Practicing healing isn't easy, since neither of them are inclined to self-injury in ways not involving flowers, but she can brush a hand over her sister's forehead if it looks like she'll be crying long enough for a dehydration headache.

And she puts on her own black flower (ow, but she can handle it better) and practices her own conjurations. She started sooner, focuses better around pain, and is more invested in the results--she can already do things significantly more complicated than a chess knight. She conjures a piece of sapphire in the shape of a rose, and concentrates on making it last.
Permalink
The lifespan of the object is set when it emerges from the magic, and it's not immediately clear how to change that lifespan.

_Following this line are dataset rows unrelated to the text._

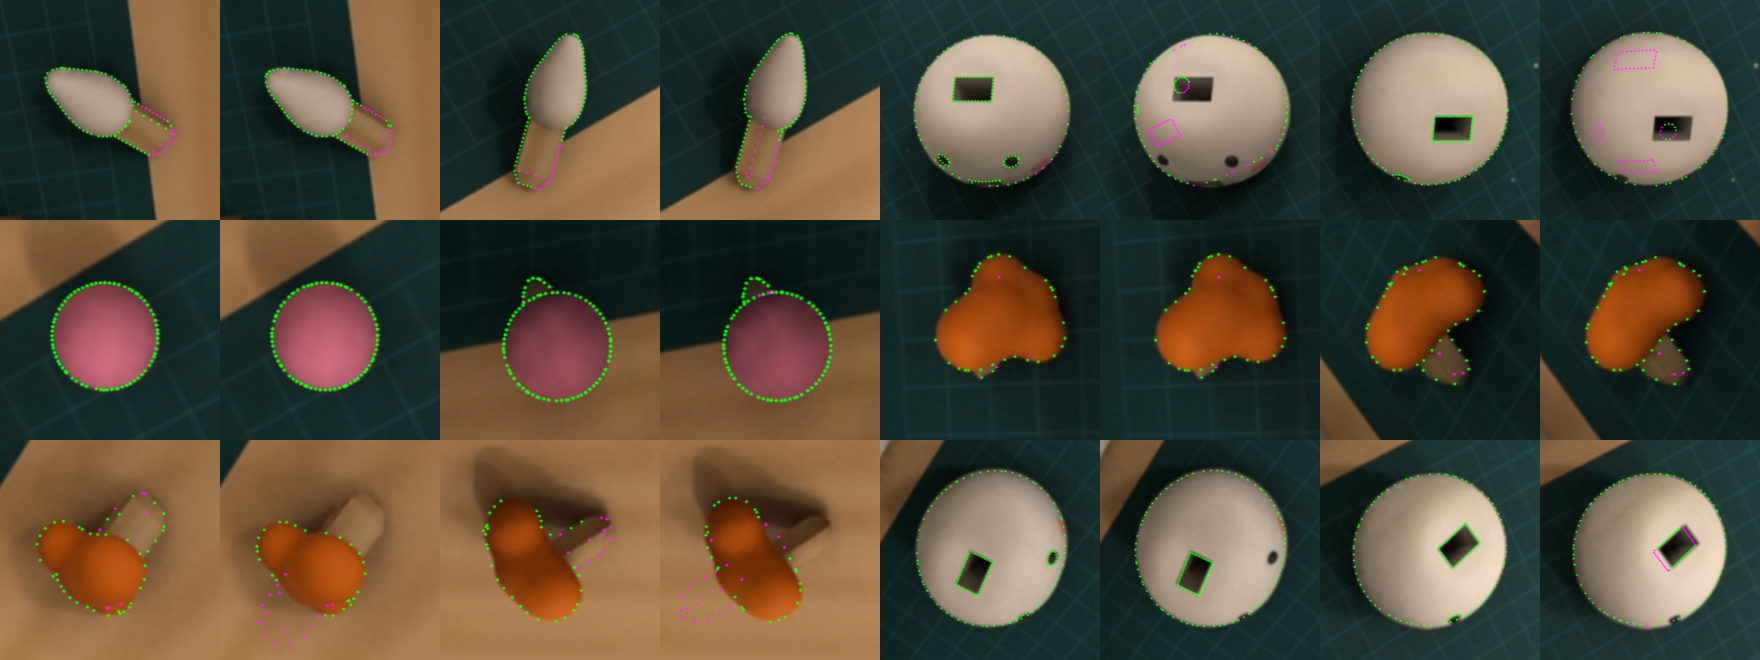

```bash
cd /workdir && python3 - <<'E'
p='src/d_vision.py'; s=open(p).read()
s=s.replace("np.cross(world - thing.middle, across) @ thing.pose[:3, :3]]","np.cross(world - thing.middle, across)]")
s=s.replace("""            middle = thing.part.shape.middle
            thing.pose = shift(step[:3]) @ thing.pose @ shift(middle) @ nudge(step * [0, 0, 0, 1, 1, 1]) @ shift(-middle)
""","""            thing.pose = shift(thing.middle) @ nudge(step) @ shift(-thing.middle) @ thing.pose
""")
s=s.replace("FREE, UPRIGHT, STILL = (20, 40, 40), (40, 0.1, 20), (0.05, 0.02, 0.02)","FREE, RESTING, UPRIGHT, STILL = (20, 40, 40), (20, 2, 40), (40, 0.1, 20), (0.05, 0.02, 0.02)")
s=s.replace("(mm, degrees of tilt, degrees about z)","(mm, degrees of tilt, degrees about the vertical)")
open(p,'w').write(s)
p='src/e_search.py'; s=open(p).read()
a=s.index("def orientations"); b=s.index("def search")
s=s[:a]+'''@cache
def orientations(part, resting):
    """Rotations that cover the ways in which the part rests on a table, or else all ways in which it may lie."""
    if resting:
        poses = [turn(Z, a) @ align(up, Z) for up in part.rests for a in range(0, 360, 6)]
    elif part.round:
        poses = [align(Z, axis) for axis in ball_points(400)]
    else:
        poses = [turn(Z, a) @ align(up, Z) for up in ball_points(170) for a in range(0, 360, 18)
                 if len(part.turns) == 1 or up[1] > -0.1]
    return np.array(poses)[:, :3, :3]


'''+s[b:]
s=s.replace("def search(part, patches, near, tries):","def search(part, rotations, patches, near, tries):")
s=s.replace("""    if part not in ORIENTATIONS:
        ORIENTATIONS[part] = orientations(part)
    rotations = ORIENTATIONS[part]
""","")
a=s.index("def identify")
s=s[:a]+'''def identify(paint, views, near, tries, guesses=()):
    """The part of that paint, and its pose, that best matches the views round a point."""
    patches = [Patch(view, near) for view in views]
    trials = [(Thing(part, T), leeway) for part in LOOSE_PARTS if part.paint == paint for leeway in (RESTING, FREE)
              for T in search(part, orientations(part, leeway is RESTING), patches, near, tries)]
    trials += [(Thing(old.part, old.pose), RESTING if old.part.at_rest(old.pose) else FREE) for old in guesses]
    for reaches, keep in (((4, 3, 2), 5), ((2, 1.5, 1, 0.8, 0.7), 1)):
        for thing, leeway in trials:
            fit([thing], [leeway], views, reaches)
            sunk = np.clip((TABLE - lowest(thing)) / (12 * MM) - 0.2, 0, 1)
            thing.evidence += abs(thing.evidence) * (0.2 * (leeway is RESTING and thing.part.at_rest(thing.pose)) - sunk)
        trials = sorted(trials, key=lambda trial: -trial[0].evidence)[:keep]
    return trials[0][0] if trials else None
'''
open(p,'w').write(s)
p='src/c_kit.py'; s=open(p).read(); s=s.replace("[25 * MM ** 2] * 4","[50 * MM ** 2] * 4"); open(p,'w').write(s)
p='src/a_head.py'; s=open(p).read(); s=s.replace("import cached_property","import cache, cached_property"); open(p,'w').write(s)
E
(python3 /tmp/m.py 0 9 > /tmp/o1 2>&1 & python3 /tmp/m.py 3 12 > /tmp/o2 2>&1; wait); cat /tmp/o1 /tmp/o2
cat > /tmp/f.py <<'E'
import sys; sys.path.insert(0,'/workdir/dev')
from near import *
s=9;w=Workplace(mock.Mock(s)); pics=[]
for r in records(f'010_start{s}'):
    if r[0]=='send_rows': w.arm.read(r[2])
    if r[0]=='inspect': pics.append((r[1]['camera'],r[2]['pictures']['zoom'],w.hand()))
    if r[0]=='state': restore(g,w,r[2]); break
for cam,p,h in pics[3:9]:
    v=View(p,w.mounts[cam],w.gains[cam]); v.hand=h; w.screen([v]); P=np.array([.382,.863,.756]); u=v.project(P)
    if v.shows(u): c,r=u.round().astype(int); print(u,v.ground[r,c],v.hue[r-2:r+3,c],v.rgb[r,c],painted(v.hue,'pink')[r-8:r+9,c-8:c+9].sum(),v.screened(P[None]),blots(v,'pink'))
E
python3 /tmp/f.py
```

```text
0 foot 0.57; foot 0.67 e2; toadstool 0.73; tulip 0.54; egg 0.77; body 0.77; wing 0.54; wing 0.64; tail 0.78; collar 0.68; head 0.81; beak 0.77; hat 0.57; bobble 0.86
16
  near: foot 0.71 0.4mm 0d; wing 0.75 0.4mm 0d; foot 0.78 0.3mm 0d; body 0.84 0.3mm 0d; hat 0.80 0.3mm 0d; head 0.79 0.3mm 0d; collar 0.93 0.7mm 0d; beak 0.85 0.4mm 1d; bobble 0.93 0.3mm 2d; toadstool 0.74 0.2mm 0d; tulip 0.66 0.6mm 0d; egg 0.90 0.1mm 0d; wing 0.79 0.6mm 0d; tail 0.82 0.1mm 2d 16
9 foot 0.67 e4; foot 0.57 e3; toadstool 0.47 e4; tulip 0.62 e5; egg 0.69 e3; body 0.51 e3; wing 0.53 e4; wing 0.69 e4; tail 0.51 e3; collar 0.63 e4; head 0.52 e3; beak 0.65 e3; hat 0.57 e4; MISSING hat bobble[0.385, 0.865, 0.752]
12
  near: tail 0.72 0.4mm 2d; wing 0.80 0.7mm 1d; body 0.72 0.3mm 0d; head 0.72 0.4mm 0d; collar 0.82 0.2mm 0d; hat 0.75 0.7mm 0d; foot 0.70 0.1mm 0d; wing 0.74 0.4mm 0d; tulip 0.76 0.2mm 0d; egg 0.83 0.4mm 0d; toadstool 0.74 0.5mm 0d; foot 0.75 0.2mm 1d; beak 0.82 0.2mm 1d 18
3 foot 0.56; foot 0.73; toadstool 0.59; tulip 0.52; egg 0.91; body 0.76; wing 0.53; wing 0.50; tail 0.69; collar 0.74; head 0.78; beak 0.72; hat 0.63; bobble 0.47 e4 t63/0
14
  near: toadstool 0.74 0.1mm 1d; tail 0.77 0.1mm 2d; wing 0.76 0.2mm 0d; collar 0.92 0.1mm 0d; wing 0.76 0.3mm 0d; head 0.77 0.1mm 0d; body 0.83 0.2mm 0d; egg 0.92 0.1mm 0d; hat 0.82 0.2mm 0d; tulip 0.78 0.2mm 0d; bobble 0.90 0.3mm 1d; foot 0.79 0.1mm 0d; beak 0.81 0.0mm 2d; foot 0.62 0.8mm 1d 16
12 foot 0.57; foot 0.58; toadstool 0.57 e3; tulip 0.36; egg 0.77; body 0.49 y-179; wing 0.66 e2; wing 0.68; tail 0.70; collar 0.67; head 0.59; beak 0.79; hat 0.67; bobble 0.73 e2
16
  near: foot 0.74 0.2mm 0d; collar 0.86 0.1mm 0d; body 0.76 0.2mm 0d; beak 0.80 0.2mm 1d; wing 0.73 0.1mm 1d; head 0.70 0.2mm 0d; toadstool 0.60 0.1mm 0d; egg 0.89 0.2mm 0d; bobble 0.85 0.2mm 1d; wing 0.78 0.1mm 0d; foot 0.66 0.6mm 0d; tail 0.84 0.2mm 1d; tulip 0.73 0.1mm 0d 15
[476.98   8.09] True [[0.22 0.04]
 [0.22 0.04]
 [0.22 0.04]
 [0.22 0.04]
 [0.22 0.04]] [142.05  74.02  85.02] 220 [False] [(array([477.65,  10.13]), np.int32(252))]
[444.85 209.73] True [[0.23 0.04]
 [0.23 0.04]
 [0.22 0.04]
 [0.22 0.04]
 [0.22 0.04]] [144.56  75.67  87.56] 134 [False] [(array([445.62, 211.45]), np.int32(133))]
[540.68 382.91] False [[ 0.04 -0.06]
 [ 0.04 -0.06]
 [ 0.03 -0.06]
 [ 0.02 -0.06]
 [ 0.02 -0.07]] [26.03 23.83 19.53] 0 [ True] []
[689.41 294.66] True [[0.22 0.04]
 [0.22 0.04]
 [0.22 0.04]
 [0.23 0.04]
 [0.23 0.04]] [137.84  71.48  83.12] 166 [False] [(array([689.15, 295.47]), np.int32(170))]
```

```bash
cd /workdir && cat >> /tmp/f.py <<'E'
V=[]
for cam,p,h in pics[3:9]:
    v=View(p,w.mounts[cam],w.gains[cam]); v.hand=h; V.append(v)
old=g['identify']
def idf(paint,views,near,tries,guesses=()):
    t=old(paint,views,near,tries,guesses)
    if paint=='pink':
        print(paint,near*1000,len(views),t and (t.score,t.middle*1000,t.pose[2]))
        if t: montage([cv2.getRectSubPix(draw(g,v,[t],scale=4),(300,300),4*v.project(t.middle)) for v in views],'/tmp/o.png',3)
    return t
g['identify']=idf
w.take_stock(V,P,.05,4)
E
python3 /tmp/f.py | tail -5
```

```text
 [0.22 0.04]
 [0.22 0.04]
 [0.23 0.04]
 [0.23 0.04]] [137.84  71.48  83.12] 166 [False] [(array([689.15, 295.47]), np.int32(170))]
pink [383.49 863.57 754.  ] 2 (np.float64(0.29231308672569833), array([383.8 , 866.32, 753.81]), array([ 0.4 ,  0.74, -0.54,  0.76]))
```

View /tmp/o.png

However, she might eventually notice that there's a moment just before the object leaves the magic and enters reality where its eventual lifespan is perceptible. And if she holds it there and fiddles with it, she can make it last longer (or shorter) once it's out. The rotation that lengthens the span makes the object more 'slippery', harder to hold onto and maneuver, and also puts it under increasing tension: if she loses her grip it'll unwind rapidly back down to a short-lifespan state. If she's particularly unlucky or managed to wind it particularly far, it might even spin all the way down to a lifespan of zero and disappear before she can grab it again.
Permalink

Tricky. But she has time to practice, and frankly, this is easier than learning to draw. If she varies the characteristics of the object, will that affect how difficult it is to hold onto?

Permalink
Yes. The metaphor breaks down a little here: the simpler an object, the less likely it is to 'catch' on the magic (or 'squeeze' with volume or 'drag' with mass or material complexity), the easier it is to hold onto when she's applying the final twist.

If she works at it, she can get a simple object to last for a whole hour, maybe even two. The secret of permanency is not yet obvious.
Permalink
Well, of course not. Cass and Anna have had the flowers for how long and Anna can't do it? It's not going to be that easy. That's fine. She's an artist. She knows that beautiful things take time.

Once she gets it up to an hour she works on getting progressively more complex objects to last that long.
Permalink

It's tricky, and it stays tricky, but the 'strength' and 'dexterity' of her mental grip are improving, and the 'size' of the aperture in the magic might be growing a bit too.

Permalink
Excellent.

And by this point it is time to get to bed. She evaluates her current pain level, determines that she can probably get to sleep like this, and doesn't bother taking out either of the flowers she's wearing for the night. In the morning she dresses in clothes calculated to hide the flowers, takes shameless advantage of the grace bonus her pink rose gives her in her art class, socializes with her sister and various acquaintances--

and shuts herself in their room again for more practice. This is the most interesting thing to happen to her for ages.

She doesn't really want to peel the black rose out of her system yet, and really, it's the one that seems to get the most good out of active practice. Twist twist twist how much more duration can she squeeze out of a glass marble before she goes back to scaling to greater complexity.